If u make this recipe, am I invited over? lol
1/4 teaspoon salt, divided
• 1/2 teaspoon cracked black pepper
• 4 (6- to 8-ounce) strip or club steaks (about 1-inch thick)*
• 1 tablespoon olive oil, divided
• 1 pound white mushrooms(or mixed mushrooms such as white, crimini and shiitake), sliced (about 6 cups)
• 1/2 cup thinly sliced green onions (scallions)
• 4 lemon wedges
DIRECTIONS
Sprinkle 1/2 teaspoon of the salt and the pepper over both sides of steaks.
In a large heavy skillet, over medium heat, heat 1-1/2 teaspoons of the oil.
Add mushrooms; cook and stir just until golden, about 6 minutes.
Remove to a bowl along with any juices in the pan.
In the same skillet, heat the remaining 1-1/2 teaspoons of the oil.
Add steaks; cook to desired doneness, 5 to 6 minutes on each side for medium rare.

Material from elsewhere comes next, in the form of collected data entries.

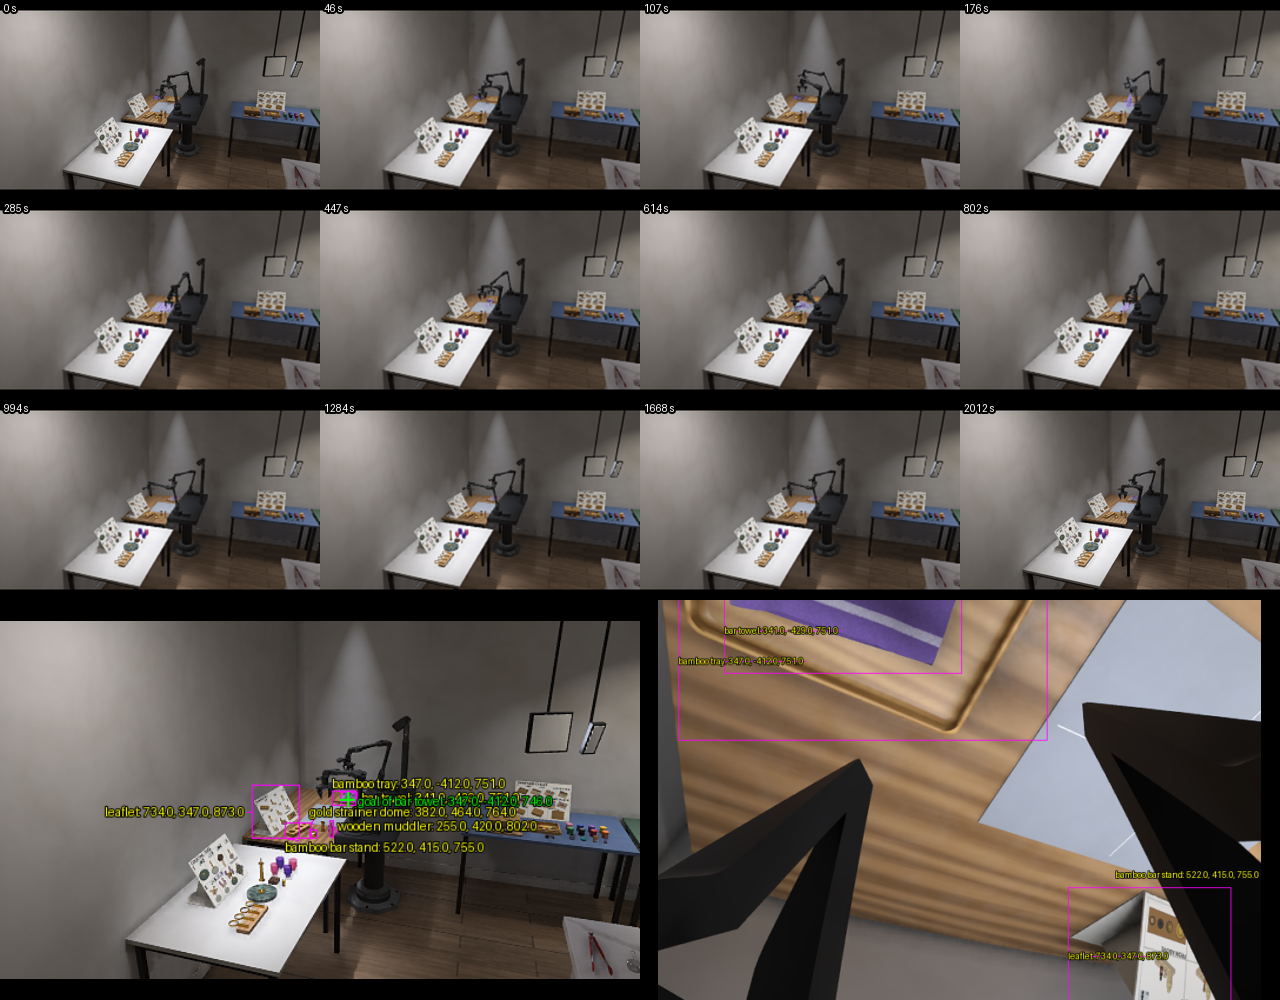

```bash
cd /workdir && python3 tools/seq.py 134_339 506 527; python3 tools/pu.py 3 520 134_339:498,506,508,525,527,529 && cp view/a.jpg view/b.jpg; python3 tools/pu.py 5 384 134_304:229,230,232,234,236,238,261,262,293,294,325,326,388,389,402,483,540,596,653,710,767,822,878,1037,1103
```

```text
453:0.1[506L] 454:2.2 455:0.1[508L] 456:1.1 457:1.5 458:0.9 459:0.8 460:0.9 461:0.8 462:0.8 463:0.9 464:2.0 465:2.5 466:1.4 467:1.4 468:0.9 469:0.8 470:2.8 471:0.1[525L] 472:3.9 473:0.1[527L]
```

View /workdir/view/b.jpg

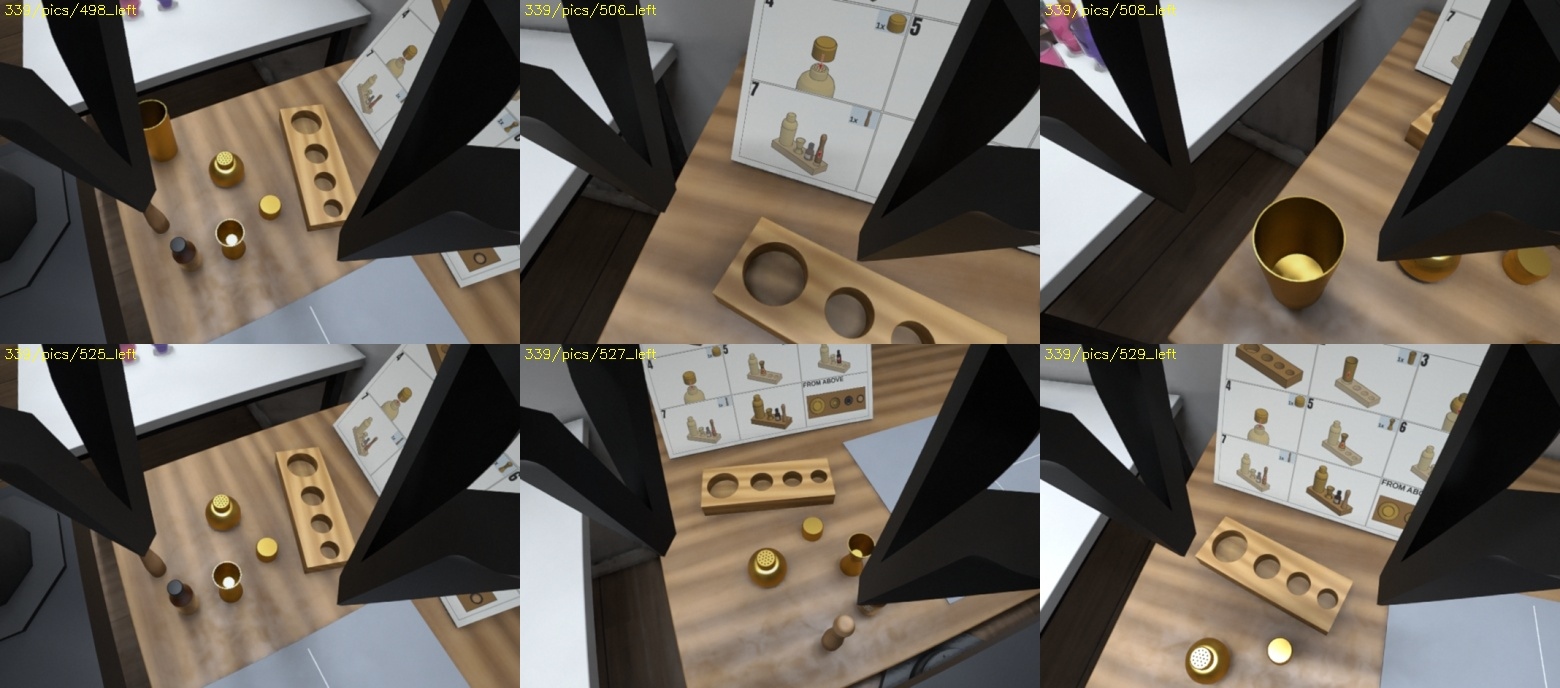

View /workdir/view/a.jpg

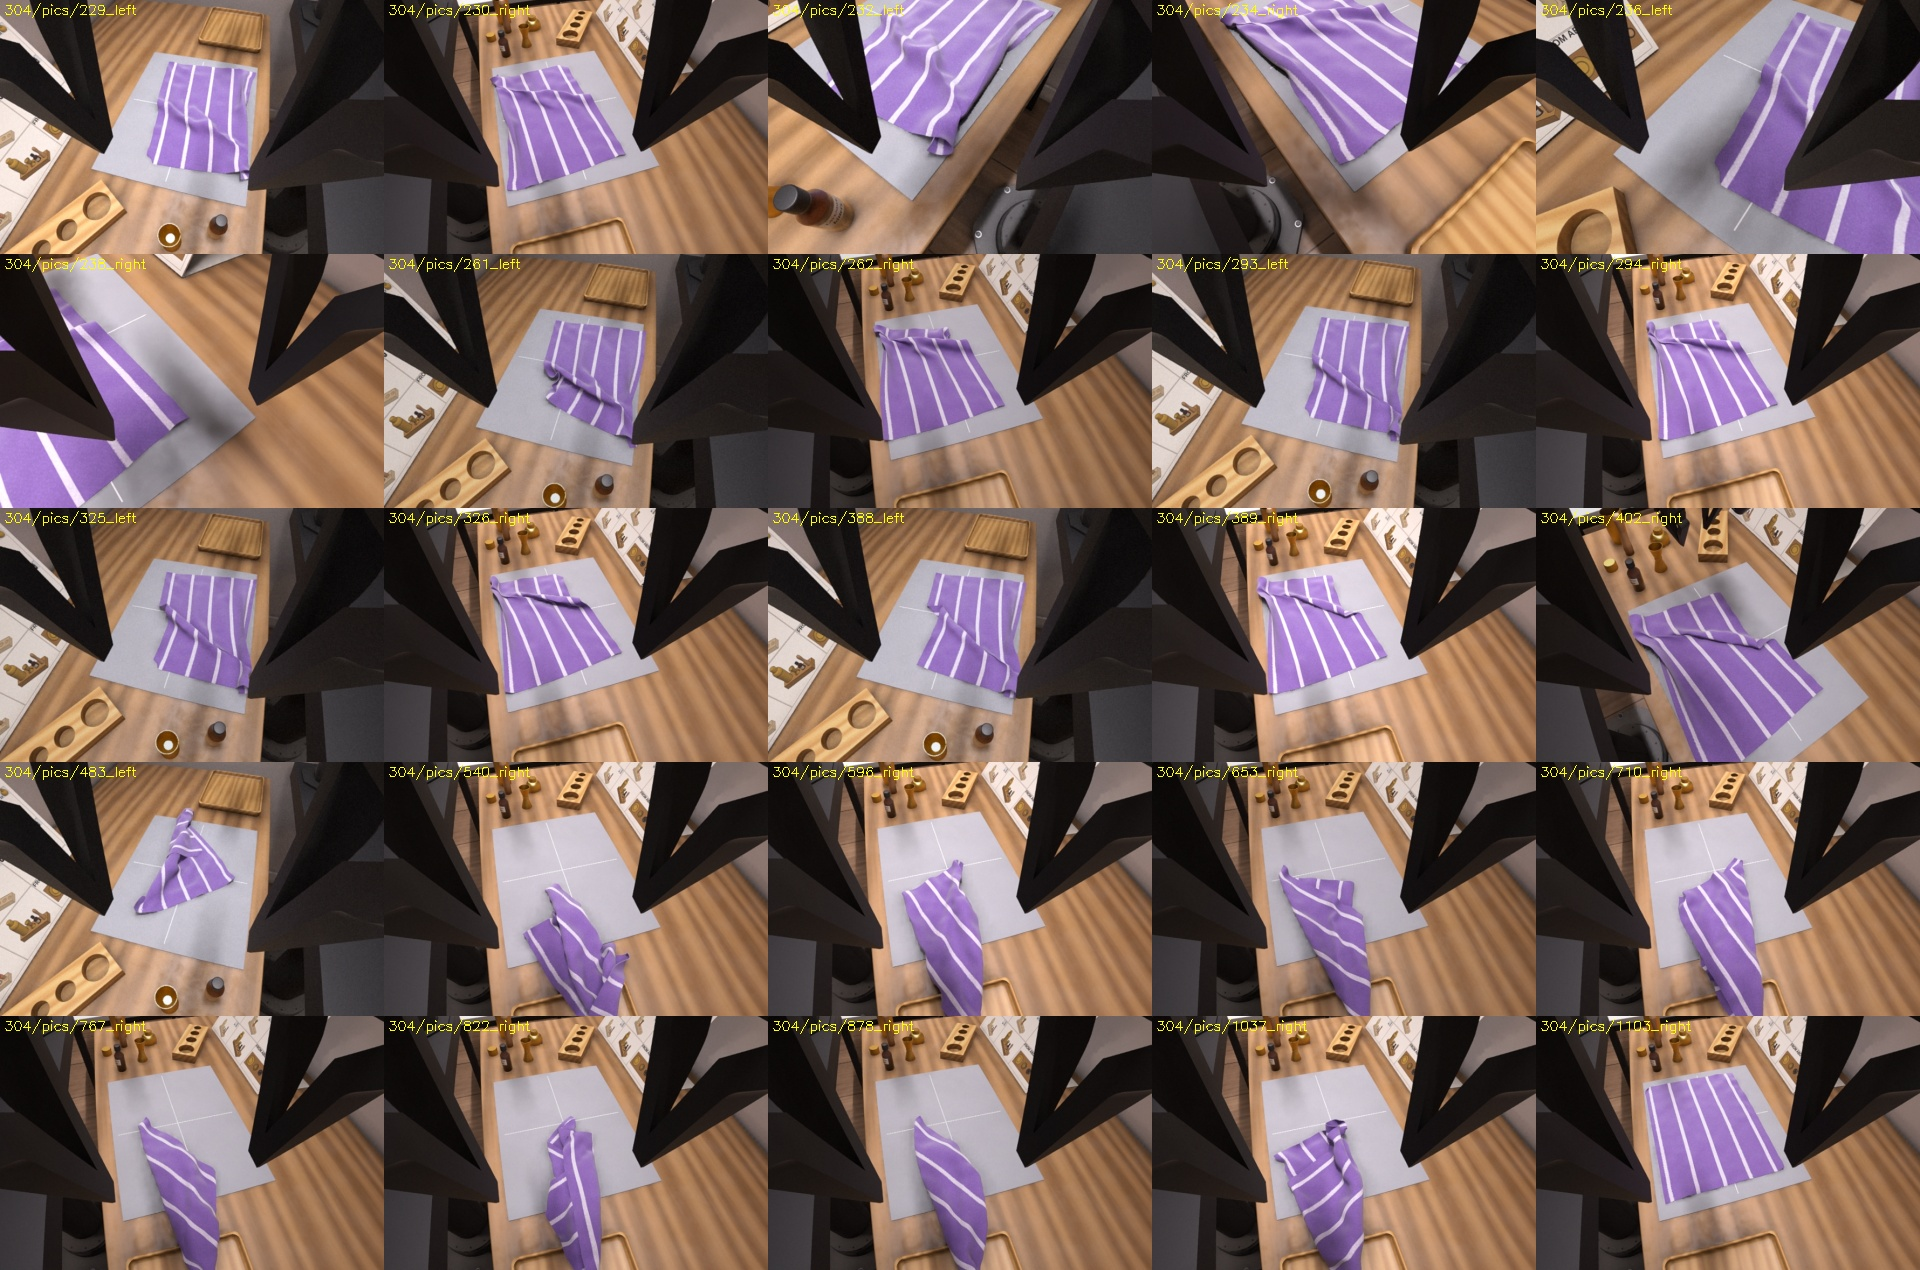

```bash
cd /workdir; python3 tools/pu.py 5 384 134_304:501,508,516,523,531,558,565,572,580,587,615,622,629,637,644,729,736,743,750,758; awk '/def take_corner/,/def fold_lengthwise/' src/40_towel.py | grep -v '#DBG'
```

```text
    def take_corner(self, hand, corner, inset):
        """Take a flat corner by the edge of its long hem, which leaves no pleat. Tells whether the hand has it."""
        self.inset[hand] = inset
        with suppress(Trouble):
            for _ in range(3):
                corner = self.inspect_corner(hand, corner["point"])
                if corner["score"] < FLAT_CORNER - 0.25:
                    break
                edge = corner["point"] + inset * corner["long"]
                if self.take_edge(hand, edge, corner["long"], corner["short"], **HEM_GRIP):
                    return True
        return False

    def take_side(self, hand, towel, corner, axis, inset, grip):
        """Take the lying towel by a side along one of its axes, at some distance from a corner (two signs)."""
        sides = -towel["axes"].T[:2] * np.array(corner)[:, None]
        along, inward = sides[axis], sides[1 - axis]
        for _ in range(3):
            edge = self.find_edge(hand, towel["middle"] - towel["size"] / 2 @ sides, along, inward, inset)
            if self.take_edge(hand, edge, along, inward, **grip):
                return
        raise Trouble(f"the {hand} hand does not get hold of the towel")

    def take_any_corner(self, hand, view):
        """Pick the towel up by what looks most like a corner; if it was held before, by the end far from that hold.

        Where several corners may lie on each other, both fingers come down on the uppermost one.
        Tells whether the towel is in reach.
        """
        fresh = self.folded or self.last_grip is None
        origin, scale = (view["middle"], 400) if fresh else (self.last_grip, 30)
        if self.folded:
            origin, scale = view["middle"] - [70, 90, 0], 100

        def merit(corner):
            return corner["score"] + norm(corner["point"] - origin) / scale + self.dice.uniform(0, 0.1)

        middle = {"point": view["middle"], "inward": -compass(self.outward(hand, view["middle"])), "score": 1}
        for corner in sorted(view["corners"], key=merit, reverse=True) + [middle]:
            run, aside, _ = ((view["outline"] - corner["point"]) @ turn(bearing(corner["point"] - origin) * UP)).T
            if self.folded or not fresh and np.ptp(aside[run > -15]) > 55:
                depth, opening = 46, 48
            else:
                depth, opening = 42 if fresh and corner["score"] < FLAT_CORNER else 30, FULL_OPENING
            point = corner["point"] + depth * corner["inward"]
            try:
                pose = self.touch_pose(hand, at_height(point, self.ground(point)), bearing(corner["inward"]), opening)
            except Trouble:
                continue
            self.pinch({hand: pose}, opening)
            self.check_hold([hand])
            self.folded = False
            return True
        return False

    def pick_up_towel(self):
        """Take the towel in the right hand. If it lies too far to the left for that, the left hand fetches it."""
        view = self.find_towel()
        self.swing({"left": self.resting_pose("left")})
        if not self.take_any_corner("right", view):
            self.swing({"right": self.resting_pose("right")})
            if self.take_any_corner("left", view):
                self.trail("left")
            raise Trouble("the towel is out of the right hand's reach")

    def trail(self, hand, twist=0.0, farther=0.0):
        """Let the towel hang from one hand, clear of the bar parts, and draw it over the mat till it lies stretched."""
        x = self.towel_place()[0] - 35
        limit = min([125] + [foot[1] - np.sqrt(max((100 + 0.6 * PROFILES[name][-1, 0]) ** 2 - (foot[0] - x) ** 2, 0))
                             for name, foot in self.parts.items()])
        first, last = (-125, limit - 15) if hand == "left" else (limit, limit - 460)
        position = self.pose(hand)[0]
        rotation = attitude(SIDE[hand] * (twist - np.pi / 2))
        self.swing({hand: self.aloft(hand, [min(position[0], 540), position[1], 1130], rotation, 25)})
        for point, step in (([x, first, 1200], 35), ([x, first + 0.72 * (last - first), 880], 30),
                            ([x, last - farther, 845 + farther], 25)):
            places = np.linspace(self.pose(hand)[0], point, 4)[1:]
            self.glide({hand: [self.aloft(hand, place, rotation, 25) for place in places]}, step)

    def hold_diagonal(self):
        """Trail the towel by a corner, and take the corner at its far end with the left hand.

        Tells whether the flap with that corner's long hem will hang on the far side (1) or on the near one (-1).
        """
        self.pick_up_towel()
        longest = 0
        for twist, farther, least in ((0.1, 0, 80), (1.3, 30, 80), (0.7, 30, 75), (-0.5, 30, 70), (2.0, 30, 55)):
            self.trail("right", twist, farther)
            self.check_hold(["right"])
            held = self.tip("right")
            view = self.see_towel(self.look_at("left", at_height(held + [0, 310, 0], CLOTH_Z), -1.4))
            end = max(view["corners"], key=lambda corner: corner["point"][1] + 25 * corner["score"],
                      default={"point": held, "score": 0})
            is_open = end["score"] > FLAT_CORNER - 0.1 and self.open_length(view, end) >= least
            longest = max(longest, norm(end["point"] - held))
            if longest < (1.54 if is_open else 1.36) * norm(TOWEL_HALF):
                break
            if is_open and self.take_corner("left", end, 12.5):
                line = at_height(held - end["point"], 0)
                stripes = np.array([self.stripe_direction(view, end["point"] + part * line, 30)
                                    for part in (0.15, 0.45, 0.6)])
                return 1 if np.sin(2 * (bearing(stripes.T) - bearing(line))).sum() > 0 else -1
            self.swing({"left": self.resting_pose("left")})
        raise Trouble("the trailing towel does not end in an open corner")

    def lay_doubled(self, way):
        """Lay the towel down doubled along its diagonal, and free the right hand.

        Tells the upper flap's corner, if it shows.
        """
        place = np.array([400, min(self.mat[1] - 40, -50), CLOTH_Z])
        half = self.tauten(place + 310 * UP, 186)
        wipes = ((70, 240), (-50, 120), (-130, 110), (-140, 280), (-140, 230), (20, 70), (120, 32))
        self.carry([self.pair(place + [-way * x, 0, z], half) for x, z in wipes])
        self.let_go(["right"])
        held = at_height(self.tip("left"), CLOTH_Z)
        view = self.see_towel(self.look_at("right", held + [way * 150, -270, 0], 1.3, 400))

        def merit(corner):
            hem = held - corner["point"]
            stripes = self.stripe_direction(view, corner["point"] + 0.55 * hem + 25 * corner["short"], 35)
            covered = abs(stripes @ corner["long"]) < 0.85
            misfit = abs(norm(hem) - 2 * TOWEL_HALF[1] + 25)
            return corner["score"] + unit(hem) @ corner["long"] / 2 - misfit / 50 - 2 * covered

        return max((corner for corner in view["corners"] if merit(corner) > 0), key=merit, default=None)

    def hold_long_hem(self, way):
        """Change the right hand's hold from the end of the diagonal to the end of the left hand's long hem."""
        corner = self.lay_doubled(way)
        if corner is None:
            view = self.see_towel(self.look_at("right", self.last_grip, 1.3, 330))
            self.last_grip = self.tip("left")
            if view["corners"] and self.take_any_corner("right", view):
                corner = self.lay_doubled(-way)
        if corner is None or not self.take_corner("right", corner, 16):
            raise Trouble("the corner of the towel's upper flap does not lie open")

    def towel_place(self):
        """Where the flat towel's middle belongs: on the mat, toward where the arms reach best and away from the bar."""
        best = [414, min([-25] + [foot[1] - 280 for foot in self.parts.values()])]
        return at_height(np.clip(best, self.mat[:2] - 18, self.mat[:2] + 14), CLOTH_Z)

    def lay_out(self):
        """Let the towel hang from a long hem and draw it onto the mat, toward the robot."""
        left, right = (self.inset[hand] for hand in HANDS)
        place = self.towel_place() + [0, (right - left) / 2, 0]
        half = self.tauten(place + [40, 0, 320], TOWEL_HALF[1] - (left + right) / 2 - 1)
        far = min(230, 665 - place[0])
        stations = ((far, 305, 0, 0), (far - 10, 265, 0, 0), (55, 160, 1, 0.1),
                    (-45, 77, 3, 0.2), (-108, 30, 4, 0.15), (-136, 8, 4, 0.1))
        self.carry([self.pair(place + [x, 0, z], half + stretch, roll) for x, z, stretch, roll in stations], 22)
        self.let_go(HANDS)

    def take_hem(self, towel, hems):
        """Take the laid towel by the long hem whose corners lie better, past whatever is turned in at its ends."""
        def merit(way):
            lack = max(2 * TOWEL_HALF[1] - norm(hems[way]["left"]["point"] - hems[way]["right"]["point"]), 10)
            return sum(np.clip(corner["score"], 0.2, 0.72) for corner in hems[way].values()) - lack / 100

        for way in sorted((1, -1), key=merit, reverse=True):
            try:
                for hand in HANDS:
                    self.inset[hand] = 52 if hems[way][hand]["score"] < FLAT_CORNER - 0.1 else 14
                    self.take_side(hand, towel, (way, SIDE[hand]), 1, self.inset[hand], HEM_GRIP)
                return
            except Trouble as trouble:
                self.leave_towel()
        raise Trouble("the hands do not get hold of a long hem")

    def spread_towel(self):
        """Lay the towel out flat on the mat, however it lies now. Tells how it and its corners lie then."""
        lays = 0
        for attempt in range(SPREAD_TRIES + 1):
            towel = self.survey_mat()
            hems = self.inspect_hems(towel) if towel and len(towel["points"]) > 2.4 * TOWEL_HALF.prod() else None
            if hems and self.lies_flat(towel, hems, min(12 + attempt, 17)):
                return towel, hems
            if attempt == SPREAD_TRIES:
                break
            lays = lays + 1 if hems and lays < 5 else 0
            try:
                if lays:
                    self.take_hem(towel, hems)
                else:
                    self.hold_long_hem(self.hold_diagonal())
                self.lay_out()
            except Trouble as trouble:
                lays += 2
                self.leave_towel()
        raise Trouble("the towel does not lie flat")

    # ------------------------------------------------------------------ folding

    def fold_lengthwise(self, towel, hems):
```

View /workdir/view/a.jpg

Remove to 4 dinner plates.
Return mushrooms and any liquid in the bowl to the skillet along with the green onions and the remaining 1/4 teaspoon salt.
Cook until mushroom mixture is hot, stirring to incorporate any browned-on bits from the pan.
Spoon mushroom mixture over steaks; serve with lemon wedges.
Or, use a 1-1/2 pound boneless round or shoulder steak. Cook as directed but cut diagonally across the grain in 1/4-inch thick slices.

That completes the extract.